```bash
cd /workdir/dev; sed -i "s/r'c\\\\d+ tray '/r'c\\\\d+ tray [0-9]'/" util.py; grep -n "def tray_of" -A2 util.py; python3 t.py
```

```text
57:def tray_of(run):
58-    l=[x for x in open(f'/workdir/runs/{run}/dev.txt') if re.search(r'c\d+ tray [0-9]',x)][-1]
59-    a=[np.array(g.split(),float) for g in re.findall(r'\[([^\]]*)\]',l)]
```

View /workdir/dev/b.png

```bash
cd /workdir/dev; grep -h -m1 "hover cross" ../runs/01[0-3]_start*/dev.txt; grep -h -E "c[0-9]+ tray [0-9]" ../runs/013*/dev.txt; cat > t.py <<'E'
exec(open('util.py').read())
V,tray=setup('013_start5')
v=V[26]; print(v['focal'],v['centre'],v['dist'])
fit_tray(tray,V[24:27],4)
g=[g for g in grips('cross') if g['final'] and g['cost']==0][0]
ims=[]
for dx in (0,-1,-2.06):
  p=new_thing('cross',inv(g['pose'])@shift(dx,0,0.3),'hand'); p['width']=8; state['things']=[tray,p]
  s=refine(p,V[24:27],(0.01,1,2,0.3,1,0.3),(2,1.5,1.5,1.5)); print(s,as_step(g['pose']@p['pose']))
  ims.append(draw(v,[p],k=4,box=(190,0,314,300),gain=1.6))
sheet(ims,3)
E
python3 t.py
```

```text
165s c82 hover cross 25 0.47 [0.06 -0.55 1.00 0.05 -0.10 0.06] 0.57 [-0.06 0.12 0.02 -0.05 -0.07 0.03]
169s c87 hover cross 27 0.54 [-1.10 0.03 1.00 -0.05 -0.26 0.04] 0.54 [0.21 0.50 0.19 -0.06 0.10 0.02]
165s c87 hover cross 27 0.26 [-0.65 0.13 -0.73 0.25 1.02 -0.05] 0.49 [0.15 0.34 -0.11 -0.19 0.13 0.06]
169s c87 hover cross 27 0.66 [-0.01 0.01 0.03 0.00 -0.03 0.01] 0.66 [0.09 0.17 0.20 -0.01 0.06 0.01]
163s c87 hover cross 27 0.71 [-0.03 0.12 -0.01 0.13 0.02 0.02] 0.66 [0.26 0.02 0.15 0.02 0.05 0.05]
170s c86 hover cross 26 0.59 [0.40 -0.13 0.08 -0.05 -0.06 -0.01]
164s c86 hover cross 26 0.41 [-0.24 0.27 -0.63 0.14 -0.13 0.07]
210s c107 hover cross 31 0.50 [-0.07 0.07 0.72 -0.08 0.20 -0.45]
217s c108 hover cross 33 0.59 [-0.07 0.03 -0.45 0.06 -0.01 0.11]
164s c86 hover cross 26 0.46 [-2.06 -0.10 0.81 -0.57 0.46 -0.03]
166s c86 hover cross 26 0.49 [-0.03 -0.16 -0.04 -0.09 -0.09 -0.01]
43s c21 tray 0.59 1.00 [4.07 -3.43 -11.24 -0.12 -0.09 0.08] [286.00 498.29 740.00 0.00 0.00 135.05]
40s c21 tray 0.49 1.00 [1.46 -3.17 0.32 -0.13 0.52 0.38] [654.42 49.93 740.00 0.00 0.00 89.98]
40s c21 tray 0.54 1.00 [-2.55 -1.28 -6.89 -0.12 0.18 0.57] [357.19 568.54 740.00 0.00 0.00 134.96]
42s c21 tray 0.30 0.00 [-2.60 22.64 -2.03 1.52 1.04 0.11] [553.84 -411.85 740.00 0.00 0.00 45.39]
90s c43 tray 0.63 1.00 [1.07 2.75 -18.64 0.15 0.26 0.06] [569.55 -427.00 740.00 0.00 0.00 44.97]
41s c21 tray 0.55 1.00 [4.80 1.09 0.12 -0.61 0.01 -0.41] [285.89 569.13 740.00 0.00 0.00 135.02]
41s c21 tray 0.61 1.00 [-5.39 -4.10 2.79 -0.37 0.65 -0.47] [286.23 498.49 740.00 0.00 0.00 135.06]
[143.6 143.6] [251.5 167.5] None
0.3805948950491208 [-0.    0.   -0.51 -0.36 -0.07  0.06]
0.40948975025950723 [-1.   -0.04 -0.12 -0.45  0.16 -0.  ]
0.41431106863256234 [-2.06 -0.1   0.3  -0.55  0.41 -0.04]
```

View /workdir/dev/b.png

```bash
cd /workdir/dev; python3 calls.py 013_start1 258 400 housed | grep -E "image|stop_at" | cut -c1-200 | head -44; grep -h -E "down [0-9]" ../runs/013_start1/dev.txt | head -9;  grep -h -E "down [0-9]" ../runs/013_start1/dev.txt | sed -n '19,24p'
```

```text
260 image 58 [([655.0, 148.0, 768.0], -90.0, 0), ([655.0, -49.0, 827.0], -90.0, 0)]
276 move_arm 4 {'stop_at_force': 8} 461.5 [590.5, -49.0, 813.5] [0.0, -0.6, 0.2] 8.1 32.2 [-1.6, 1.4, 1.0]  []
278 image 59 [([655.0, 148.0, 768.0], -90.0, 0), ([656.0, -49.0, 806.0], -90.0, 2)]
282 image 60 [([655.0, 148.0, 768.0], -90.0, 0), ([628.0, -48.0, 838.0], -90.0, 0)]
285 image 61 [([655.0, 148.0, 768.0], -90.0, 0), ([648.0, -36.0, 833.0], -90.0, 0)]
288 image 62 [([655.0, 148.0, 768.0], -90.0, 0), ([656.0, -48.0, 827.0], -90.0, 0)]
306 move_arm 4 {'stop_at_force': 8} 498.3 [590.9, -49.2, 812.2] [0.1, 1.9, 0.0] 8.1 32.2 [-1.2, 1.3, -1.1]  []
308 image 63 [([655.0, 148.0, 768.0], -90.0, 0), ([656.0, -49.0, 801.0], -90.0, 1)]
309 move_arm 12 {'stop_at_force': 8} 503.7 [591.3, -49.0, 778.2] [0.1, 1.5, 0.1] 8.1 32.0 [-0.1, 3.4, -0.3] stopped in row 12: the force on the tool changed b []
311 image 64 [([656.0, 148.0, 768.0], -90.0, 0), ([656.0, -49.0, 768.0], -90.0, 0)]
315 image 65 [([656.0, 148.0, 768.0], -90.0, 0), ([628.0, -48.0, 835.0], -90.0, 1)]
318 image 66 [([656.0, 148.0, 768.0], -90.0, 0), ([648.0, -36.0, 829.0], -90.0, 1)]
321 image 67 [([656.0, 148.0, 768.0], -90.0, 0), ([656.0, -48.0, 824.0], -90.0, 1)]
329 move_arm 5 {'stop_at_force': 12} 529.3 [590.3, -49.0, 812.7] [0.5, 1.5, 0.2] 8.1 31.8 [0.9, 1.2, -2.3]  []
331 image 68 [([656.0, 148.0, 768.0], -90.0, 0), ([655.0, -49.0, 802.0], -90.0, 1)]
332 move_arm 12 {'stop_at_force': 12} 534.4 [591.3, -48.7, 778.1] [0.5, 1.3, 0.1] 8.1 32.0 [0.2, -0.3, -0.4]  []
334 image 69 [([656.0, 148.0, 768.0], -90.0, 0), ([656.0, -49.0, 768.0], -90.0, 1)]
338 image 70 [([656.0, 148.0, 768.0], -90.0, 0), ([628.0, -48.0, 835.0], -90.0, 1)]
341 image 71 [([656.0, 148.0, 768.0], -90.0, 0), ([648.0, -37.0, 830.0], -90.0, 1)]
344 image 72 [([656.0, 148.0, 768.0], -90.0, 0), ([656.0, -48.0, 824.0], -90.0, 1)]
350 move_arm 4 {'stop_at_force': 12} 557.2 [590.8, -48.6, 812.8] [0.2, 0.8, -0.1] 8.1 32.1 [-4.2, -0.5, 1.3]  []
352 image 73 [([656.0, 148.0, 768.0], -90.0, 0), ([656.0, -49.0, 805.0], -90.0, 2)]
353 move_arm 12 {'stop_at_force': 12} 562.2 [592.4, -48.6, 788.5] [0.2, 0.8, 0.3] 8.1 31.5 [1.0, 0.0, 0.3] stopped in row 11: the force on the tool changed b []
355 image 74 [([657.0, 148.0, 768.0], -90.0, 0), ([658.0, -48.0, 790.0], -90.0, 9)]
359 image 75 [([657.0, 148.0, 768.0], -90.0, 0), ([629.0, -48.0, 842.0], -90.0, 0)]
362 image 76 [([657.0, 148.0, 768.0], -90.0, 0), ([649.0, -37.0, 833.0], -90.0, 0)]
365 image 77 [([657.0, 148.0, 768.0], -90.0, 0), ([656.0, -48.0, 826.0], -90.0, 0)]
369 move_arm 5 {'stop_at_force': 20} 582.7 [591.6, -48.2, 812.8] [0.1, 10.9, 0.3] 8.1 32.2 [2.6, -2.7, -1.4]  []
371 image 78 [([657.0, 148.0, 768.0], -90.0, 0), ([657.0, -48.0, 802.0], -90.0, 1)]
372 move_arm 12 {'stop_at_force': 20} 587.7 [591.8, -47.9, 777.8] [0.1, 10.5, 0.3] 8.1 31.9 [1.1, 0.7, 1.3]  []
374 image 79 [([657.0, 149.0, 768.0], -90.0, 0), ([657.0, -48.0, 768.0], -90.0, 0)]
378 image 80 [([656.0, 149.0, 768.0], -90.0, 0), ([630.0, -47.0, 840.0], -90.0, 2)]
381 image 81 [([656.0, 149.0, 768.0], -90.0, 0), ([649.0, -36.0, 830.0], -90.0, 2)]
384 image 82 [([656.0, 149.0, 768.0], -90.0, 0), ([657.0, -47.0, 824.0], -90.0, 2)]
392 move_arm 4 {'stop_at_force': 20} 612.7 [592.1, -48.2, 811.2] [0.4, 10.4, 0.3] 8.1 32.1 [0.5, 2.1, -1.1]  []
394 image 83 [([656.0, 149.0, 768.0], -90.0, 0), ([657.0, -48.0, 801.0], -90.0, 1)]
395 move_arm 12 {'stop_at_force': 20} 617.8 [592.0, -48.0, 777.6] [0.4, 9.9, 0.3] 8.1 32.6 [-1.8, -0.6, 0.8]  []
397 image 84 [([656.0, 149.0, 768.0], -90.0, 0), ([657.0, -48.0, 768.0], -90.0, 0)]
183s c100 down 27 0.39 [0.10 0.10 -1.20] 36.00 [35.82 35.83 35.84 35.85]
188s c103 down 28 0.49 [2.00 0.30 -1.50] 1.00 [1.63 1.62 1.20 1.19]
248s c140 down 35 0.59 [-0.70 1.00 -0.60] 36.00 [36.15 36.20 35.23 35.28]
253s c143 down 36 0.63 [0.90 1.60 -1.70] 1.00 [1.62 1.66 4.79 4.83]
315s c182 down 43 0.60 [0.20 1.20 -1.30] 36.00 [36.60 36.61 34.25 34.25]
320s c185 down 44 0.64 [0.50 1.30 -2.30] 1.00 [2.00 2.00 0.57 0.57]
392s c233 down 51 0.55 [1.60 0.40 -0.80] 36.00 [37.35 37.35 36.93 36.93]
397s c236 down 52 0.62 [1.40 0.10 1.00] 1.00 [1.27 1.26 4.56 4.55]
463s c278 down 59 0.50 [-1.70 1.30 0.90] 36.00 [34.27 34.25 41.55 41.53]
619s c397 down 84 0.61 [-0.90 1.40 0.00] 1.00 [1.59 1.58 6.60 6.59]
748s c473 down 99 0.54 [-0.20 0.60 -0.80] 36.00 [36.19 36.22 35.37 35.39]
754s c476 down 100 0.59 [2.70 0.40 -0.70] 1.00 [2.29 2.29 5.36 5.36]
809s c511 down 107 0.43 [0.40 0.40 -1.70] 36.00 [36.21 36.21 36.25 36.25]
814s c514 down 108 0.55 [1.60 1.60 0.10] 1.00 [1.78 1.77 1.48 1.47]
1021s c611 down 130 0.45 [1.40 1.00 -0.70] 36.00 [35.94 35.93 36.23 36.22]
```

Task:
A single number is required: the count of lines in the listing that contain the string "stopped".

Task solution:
2